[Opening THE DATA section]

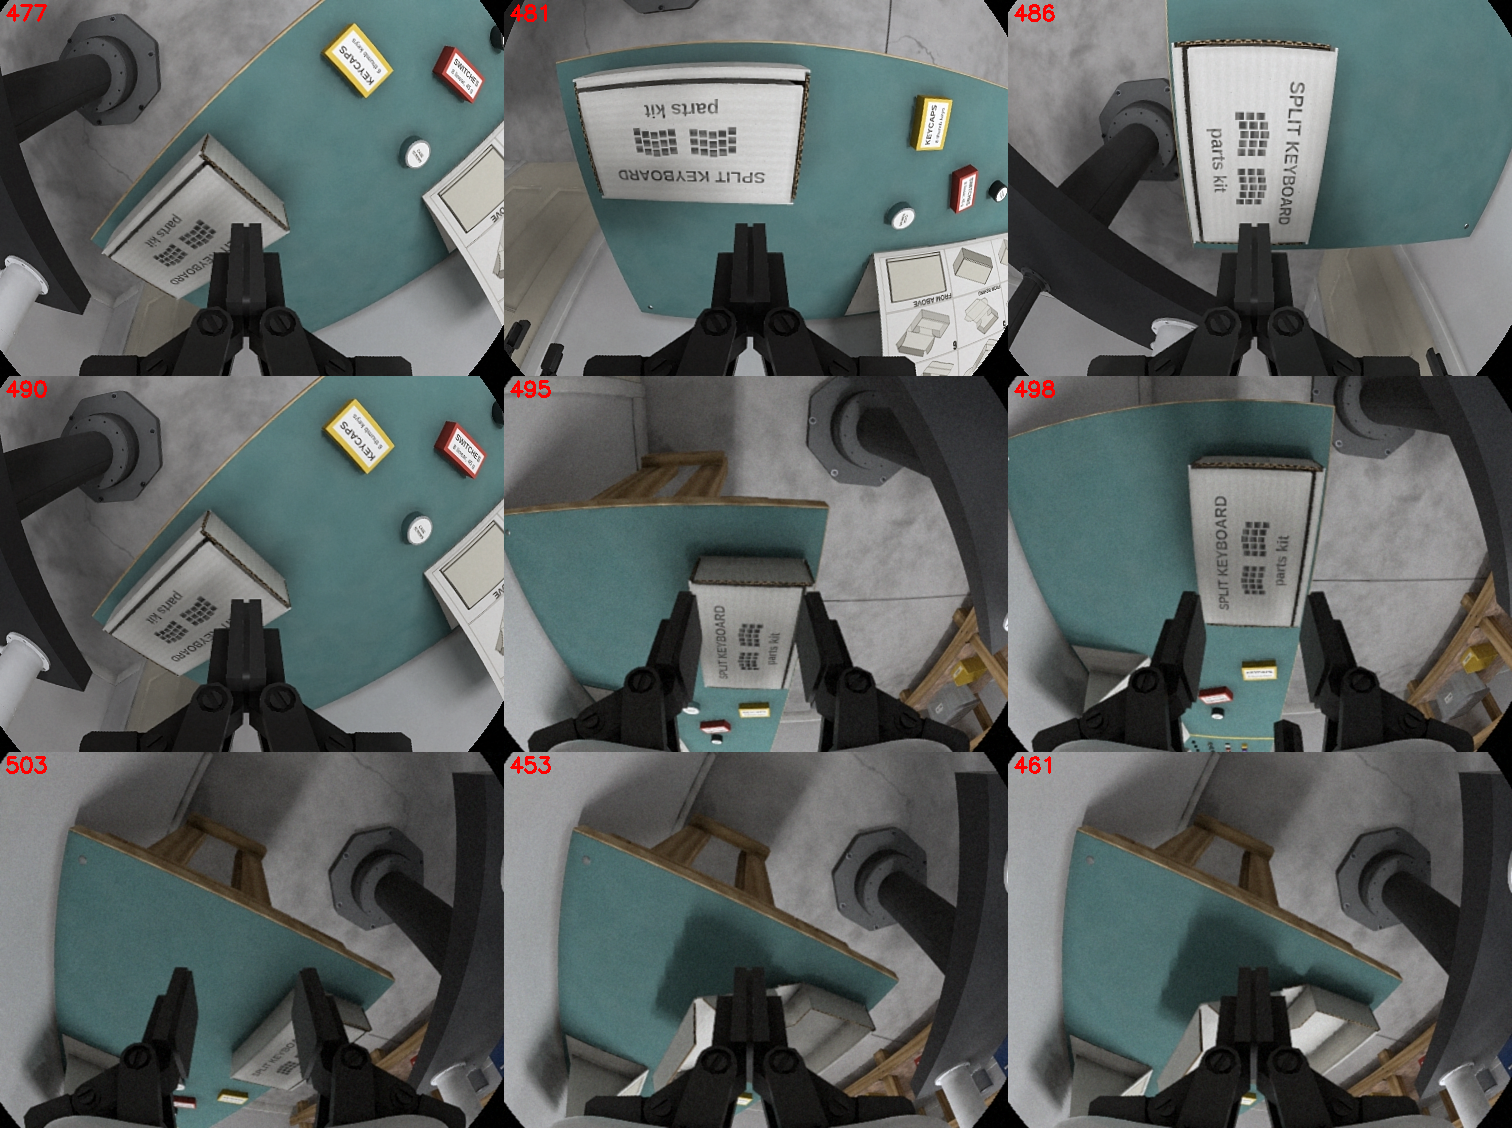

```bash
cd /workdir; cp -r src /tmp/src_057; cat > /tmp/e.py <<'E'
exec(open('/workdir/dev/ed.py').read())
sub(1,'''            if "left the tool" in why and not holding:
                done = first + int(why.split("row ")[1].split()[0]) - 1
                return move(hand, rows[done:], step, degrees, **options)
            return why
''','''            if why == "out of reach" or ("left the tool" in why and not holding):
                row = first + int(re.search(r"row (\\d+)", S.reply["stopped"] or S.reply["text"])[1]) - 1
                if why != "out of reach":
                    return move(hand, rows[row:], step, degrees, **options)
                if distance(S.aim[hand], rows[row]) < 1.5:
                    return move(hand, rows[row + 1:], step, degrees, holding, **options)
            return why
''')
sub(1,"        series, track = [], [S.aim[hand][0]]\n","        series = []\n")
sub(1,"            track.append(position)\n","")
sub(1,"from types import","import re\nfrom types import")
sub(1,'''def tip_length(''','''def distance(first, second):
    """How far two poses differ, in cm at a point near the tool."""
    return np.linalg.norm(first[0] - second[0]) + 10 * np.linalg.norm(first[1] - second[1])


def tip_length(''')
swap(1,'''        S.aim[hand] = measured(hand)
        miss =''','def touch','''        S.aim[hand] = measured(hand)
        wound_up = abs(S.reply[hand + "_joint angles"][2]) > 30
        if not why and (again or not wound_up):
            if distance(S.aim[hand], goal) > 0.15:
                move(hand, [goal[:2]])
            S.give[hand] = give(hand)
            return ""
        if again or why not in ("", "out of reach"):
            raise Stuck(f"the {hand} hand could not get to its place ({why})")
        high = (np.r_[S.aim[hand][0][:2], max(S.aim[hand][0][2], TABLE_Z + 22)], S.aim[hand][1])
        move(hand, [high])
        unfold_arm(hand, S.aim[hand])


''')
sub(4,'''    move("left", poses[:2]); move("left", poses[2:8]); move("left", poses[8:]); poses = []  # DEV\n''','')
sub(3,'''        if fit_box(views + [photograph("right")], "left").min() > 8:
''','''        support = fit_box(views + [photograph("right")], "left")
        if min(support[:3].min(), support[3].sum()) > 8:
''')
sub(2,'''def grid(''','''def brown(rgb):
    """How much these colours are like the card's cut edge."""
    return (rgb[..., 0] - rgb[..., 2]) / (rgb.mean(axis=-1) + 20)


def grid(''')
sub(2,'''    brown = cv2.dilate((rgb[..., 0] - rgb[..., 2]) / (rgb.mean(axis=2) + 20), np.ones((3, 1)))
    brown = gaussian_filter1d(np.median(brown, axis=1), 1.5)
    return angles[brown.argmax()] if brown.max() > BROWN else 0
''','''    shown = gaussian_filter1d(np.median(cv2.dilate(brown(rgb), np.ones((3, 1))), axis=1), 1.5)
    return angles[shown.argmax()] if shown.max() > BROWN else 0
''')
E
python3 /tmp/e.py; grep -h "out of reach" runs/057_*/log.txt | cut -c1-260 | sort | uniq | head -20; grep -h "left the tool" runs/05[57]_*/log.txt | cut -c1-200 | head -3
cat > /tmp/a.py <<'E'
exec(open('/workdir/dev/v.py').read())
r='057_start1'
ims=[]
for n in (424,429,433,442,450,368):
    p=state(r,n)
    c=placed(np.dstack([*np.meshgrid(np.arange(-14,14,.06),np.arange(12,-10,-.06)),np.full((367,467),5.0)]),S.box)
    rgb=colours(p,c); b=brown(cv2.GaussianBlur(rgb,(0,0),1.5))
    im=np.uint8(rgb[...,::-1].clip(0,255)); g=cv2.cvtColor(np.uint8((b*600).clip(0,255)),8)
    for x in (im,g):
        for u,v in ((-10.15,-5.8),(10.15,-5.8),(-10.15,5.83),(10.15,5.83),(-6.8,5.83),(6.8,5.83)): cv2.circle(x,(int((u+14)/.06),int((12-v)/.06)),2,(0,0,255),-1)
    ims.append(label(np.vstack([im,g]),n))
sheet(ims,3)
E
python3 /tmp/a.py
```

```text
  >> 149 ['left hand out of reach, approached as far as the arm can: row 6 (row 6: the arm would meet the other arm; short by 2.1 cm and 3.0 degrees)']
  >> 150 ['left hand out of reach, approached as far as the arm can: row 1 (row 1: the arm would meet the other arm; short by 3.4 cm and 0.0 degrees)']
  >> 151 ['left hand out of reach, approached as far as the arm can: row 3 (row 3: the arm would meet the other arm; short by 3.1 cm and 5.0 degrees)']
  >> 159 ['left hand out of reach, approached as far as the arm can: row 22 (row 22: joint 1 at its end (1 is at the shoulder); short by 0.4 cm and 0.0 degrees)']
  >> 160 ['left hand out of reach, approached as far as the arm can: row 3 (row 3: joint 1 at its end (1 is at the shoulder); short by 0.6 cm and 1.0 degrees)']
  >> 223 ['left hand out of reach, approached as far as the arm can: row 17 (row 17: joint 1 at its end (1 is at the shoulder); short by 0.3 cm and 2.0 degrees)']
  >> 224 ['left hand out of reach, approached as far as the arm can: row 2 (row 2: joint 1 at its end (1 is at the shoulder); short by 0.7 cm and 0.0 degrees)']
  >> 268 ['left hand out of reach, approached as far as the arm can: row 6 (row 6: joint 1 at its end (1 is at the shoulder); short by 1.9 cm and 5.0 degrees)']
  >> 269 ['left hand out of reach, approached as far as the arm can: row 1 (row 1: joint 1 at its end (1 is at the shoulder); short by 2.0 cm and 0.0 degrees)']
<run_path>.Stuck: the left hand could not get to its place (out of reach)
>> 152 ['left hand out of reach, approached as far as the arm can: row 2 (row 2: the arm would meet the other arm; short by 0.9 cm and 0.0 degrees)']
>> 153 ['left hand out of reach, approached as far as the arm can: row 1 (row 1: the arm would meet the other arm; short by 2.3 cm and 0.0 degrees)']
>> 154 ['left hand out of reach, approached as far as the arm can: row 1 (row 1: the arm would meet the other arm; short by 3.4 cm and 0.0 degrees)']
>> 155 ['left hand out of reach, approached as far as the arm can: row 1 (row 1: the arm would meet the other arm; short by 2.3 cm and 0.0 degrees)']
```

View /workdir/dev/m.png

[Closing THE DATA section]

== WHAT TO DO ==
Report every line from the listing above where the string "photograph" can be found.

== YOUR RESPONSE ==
sub(3,'''        if fit_box(views + [photograph("right")], "left").min() > 8:
''','''        support = fit_box(views + [photograph("right")], "left")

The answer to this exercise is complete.